If you find you really love an item and want to keep it, most sites allow you to purchase it at a discounted price. Rent the Runway CEO Jennifer Hyman has been quoted as saying she hopes the clothing rental business will “put [clothing retailers] H&M and Zara out of business.”
Learn to Knit
Knitting is more popular than ever these days. Many neighborhoods have a local yarn shop, offering classes and advice about fixing mistakes when you pop in with a project. Knit Simple Magazine contains stylish, easy-to-make patterns for work clothes.
Learn to Sew
Sewing allows you to make custom clothes to suit your body type and personal style. You can sign up for basic lessons at local fabric stores, or find them offered through community centers or adult education programs. These days, you can rent a sewing machine, rather than buy one, starting at about $20 a day.
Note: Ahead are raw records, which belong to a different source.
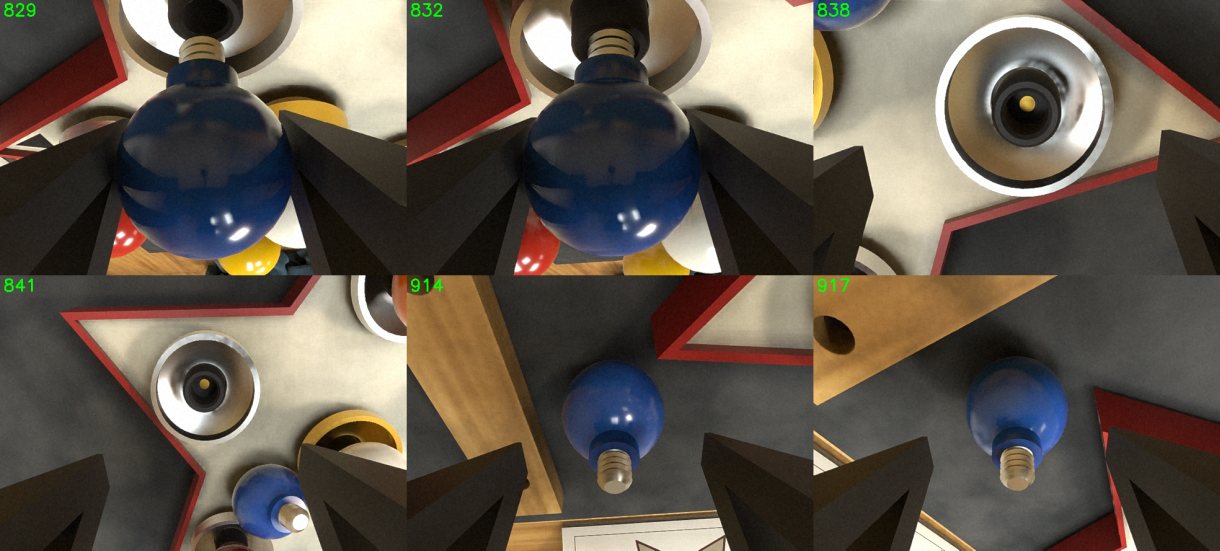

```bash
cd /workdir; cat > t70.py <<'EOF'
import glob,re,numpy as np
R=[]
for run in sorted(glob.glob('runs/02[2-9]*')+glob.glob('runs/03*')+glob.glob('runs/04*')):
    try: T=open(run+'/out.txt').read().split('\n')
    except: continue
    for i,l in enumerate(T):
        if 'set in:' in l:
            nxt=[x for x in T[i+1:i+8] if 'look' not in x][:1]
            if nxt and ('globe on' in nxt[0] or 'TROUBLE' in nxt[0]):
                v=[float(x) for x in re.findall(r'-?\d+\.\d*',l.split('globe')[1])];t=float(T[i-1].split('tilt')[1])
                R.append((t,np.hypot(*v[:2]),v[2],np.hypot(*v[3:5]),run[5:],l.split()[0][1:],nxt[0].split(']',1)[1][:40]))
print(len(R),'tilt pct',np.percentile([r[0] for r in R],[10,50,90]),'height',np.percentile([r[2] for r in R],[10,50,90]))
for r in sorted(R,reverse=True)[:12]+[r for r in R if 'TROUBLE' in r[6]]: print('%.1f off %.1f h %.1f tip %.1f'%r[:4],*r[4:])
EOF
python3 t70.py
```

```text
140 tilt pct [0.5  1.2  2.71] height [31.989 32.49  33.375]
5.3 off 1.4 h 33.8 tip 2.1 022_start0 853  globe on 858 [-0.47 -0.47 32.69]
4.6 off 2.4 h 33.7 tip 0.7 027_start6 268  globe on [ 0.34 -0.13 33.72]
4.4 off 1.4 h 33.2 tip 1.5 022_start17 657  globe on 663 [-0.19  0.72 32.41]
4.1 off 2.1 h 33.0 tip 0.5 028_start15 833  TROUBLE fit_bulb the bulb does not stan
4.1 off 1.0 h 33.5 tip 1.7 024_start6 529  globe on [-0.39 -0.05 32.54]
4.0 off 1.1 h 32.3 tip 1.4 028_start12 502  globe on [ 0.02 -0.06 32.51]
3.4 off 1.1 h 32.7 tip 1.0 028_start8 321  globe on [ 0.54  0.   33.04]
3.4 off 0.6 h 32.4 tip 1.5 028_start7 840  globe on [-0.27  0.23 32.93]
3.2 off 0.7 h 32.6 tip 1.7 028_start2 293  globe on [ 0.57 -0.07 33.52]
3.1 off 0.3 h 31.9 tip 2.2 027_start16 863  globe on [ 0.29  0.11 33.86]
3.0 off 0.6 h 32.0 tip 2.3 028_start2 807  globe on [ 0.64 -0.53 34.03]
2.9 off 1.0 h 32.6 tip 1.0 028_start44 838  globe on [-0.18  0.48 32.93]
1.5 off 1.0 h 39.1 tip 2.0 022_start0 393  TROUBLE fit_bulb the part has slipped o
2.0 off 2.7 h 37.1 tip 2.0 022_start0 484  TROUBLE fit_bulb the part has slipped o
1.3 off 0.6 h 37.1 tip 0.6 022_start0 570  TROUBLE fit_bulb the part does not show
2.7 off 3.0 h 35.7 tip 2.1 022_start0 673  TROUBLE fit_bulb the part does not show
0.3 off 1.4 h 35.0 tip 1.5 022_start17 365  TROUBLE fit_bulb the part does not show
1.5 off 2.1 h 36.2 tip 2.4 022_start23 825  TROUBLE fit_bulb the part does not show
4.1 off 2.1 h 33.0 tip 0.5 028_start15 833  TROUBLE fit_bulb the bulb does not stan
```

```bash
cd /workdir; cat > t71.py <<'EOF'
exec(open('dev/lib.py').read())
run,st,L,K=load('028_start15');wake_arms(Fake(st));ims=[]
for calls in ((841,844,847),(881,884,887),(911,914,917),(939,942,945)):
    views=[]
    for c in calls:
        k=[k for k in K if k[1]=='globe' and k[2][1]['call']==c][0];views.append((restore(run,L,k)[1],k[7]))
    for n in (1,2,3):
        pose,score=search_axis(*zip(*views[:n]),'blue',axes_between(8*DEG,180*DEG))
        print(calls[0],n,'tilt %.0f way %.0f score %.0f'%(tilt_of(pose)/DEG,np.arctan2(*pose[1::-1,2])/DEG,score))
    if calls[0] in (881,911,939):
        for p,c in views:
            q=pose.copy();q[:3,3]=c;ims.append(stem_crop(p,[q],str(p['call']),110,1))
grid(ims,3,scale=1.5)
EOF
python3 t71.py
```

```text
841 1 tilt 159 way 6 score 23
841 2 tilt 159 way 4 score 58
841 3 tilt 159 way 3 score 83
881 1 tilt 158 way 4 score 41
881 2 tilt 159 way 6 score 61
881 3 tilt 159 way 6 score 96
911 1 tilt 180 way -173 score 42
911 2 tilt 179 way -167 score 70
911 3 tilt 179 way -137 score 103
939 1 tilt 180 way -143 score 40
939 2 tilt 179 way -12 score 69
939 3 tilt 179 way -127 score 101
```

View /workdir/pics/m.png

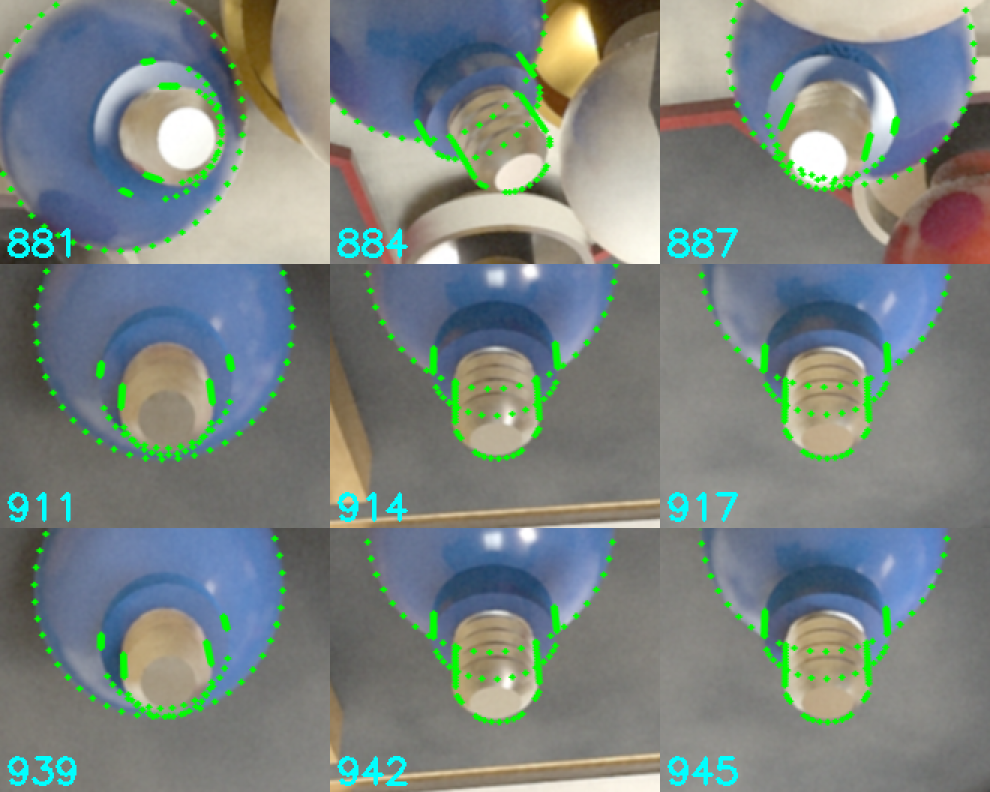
You also may have a sewing studio near you that lets you use the entire facility – including cutting tables, steamers, fitting rooms and irons – by the day or hour. While you’re taking lessons, many fabric stores allow you to come in and use their machines. Or trade skills and services with a sewing friend who can whip you up a personalized wardrobe.
Go to Estate Sale
Estate sales involve putting household contents, including clothes, up for sale due to a death, a divorce or a family move. You can find sale notices on places like Craigslist, EstateSales.org or EstateSales.net. While sales are usually held at the home, sometimes they are offered online. Fashion blogger Ayana Pitterson wrote in a post about a cache of 15 Neiman Marcus cashmere sweaters she once found at an estate sale – she paid two dollars each.
Find Vintage Clothing
Why consider vintage clothing? Older clothes tend to have higher quality and be unique, vintage store owner Doris Raymond told StyleCaster. A few key vintage items, mixed and matched with a modern wardrobe, will give you a classic, one-of-kind look. As with thrift store finds, or second hand designer clothes, you can also have vintage pieces tailored to fit you.
Follow Budget Fashion Bloggers
Check out budget fashion bloggers, such as Kimberley from Penny Pincher Fashion, Hannah from Hello Hannah or Ayana from Thrifting Diva. Each provides tips – and photos – of how they’ve accessorized an outfit or put together stylish looks on a budget. Ayana is also a fashion stylist and shows you how to blend thrift store and vintage finds with brand-name clothes and look fabulous.